A cet égard, il convient de préciser que la force majeure est rarement admise.
Ainsi, des précipitations de pluie et de neige non exceptionnelles ne constituent pas un cas de force majeure (CA Toulouse 20 janvier 2000 : JurisData n° 2000-114116).
Le gel ne constitue pas, en principe, un événement imprévisible pour le syndicat (CA Paris 19ème ch 20 février 1996 : JurisData n° 1006-020351).
2/ La responsabilité de droit commun :
Selon l’article 18 de la loi du 10 juillet 1965, le syndicat des copropriétaires pourvoit à la garde de l’immeuble.

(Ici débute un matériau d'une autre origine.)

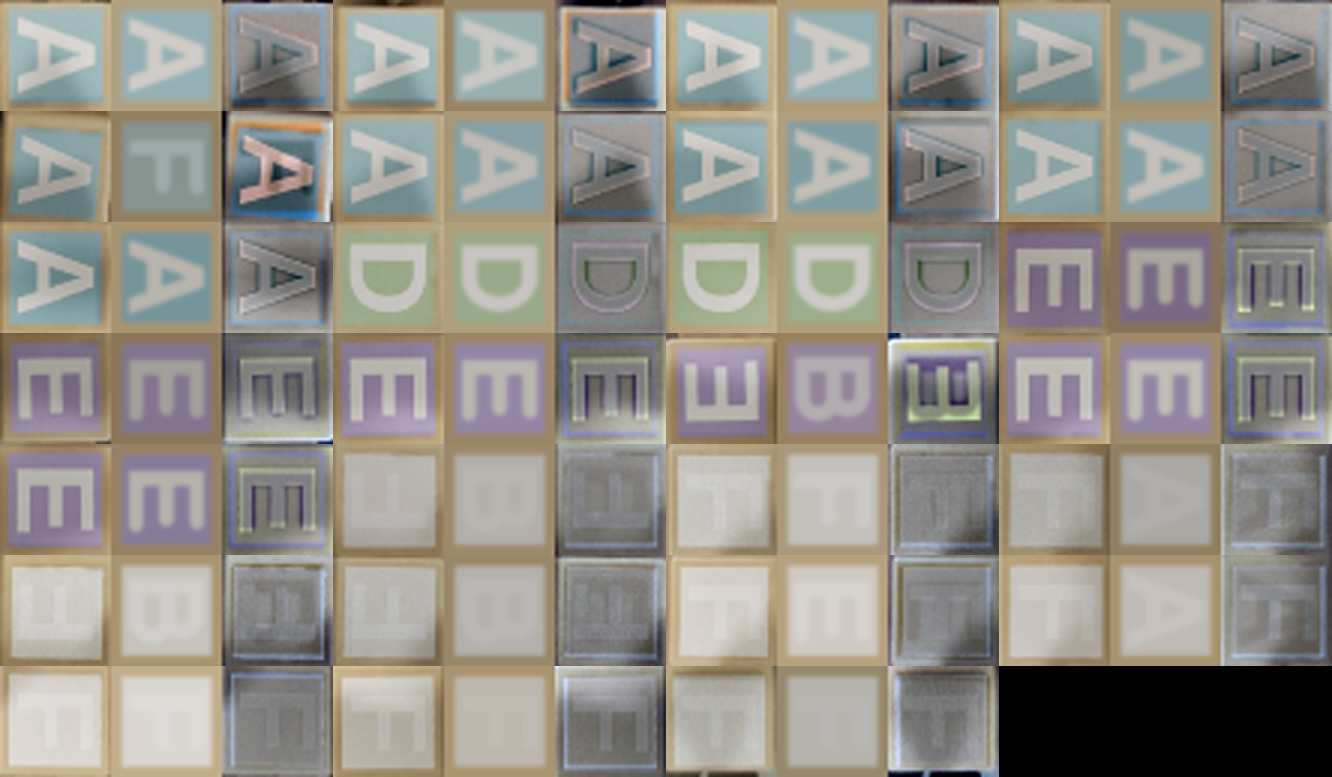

Il est donc gardien de l’immeuble. Il est gardien de l'immeuble mais également des parties communes et des éléments d'équipement communs (ascenseur, panneau vitré, hall de l'immeuble...).
Comme tout gardien d’une chose, le syndicat des copropriétaires peut voir sa responsabilité engagée si la chose dont il est le gardien cause un dommage sur le fondement de l’article 1384 al 1er du Code civil.
En effet, la cour de cassation a précisé que les dispositions de l'article 14 de la loi de 1965 n'interdisent pas aux victimes de dommages d'invoquer celles de l’article 1384 du Code civil (Cass. 3e civ., 14 janv. 2000 : JurisData n° 2002-016304 - Cass. 3e civ., 19 juin 2007 : Administrer oct. 2007, p. 90).
Par conséquent, chaque fois qu'un dommage est causé par une partie commune ou un élément d'équipement commun placé sous la garde du syndicat, ce dernier en est responsable sur le fondement soit de l'article 14 de la loi de 1965 si la victime apporte la preuve d'un vice de construction ou d'un défaut d'entretien à l'origine du dommage, soit de l'article 1384 si la cause du dommage et inconnue ou incertaine.
Il en résulte que la responsabilité incombant au syndicat pris en sa qualité de « gardien » de l'immeuble apparaît plus étendue que celle tirée de la démonstration d'un défaut de construction ou d'entretien.
Dès lors, les victimes auront souvent avantage à l'invoquer, notamment en cas d'accidents provoqués par des éléments d'équipement commun, par exemple les ascenseurs.
Le syndicat a ainsi été jugé responsable sur le fondement de l’article 1384 du Code civil en raison des dommages causés par le débordement d'eaux dû à une panne des extracteurs ayant entraîné l'arrêt de la Ventilation mécanique contrôlée (Cass 3ème civ 12 juin 1991 : Loyers et copropriété 1991 comm 352) ou en raison des bruits anormaux de la VMC (CA Paris 27 octobre 2005 : Jurisdata n° 2005-288523).
Le syndicat ne sera exonéré qu’en prouvant que le dommage est dû à une cause étrangère revêtant les caractères de la force majeure.
Enfin, le syndicat des copropriétaires comme toute personne juridique peut voir sa responsabilité engagée sur la base de l’article 1382 du code civil.
A cet égard, l’exemple le plus courant est constitué par le trouble de voisinage subi par un voisin à cause de travaux que le syndicat fait réaliser ou a fait réaliser.
Toutefois, il convient de noter que cette action est plus difficile à mettre en œuvre dans la mesure où la victime doit prouver une faute du syndicat des copropriétaires, un dommage et un lien de causalité entre la faute et le dommage.